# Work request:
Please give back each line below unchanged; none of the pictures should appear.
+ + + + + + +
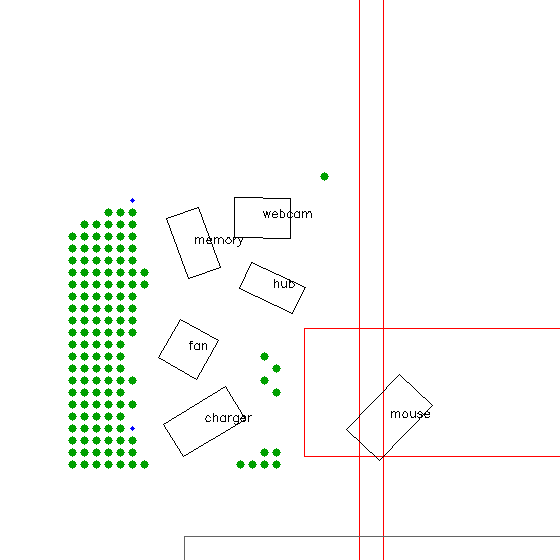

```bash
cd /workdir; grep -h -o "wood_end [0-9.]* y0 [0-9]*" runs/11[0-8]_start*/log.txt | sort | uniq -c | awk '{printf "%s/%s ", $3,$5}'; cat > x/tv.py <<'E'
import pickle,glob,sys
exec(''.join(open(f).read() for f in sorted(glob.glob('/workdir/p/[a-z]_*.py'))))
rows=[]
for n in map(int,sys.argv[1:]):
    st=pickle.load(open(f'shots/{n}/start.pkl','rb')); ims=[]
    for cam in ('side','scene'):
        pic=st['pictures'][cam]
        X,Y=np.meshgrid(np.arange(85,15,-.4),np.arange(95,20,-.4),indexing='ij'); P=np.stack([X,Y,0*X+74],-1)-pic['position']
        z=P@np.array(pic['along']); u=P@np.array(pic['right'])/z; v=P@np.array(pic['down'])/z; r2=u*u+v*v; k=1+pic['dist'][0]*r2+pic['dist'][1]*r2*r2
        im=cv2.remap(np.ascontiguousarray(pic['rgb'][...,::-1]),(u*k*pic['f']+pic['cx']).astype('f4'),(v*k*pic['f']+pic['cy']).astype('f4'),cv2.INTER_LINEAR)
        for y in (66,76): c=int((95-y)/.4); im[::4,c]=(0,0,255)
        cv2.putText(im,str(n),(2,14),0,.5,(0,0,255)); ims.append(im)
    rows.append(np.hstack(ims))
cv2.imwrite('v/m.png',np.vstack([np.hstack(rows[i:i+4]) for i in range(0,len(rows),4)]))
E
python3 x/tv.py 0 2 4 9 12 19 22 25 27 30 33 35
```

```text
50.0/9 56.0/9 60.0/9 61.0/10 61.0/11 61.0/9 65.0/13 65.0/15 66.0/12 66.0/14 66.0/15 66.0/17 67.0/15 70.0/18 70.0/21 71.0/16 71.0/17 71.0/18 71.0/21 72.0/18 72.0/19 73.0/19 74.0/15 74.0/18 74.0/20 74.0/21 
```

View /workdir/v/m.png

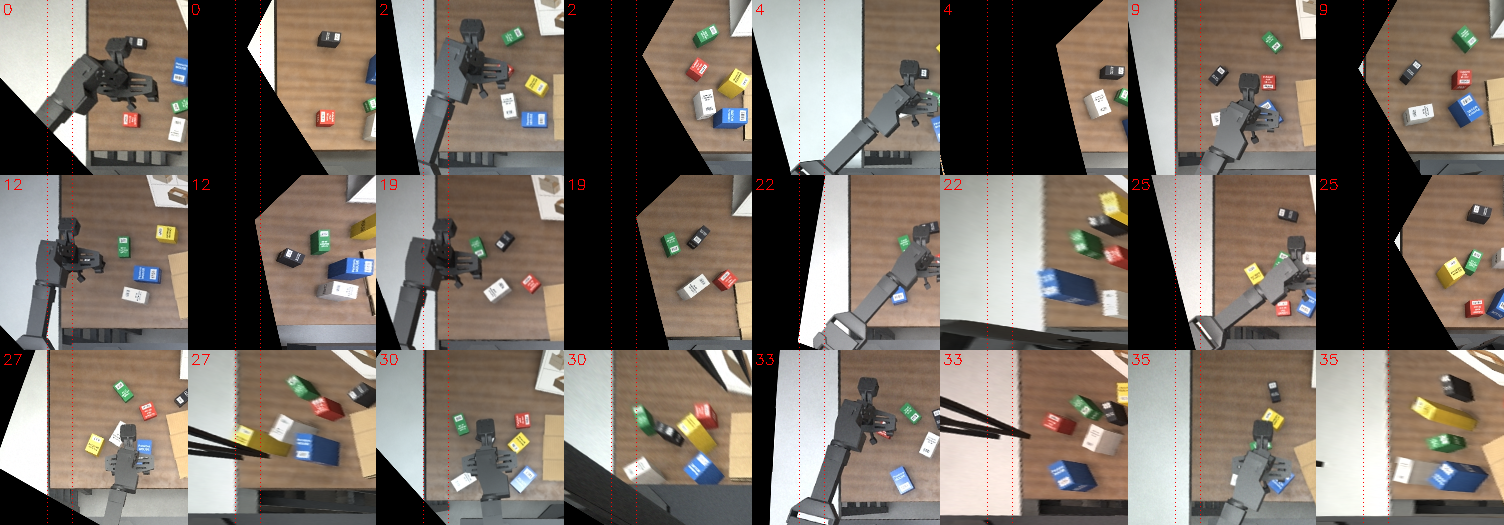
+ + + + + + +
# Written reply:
```bash
cd /workdir; grep -h -o "wood_end [0-9.]* y0 [0-9]*" runs/11[0-8]_start*/log.txt | sort | uniq -c | awk '{printf "%s/%s ", $3,$5}'; cat > x/tv.py <<'E'
import pickle,glob,sys
exec(''.join(open(f).read() for f in sorted(glob.glob('/workdir/p/[a-z]_*.py'))))
rows=[]
for n in map(int,sys.argv[1:]):
    st=pickle.load(open(f'shots/{n}/start.pkl','rb')); ims=[]
    for cam in ('side','scene'):
        pic=st['pictures'][cam]
        X,Y=np.meshgrid(np.arange(85,15,-.4),np.arange(95,20,-.4),indexing='ij'); P=np.stack([X,Y,0*X+74],-1)-pic['position']
        z=P@np.array(pic['along']); u=P@np.array(pic['right'])/z; v=P@np.array(pic['down'])/z; r2=u*u+v*v; k=1+pic['dist'][0]*r2+pic['dist'][1]*r2*r2
        im=cv2.remap(np.ascontiguousarray(pic['rgb'][...,::-1]),(u*k*pic['f']+pic['cx']).astype('f4'),(v*k*pic['f']+pic['cy']).astype('f4'),cv2.INTER_LINEAR)
        for y in (66,76): c=int((95-y)/.4); im[::4,c]=(0,0,255)
        cv2.putText(im,str(n),(2,14),0,.5,(0,0,255)); ims.append(im)
    rows.append(np.hstack(ims))
cv2.imwrite('v/m.png',np.vstack([np.hstack(rows[i:i+4]) for i in range(0,len(rows),4)]))
E
python3 x/tv.py 0 2 4 9 12 19 22 25 27 30 33 35
```

```text
50.0/9 56.0/9 60.0/9 61.0/10 61.0/11 61.0/9 65.0/13 65.0/15 66.0/12 66.0/14 66.0/15 66.0/17 67.0/15 70.0/18 70.0/21 71.0/16 71.0/17 71.0/18 71.0/21 72.0/18 72.0/19 73.0/19 74.0/15 74.0/18 74.0/20 74.0/21 
```

View /workdir/v/m.png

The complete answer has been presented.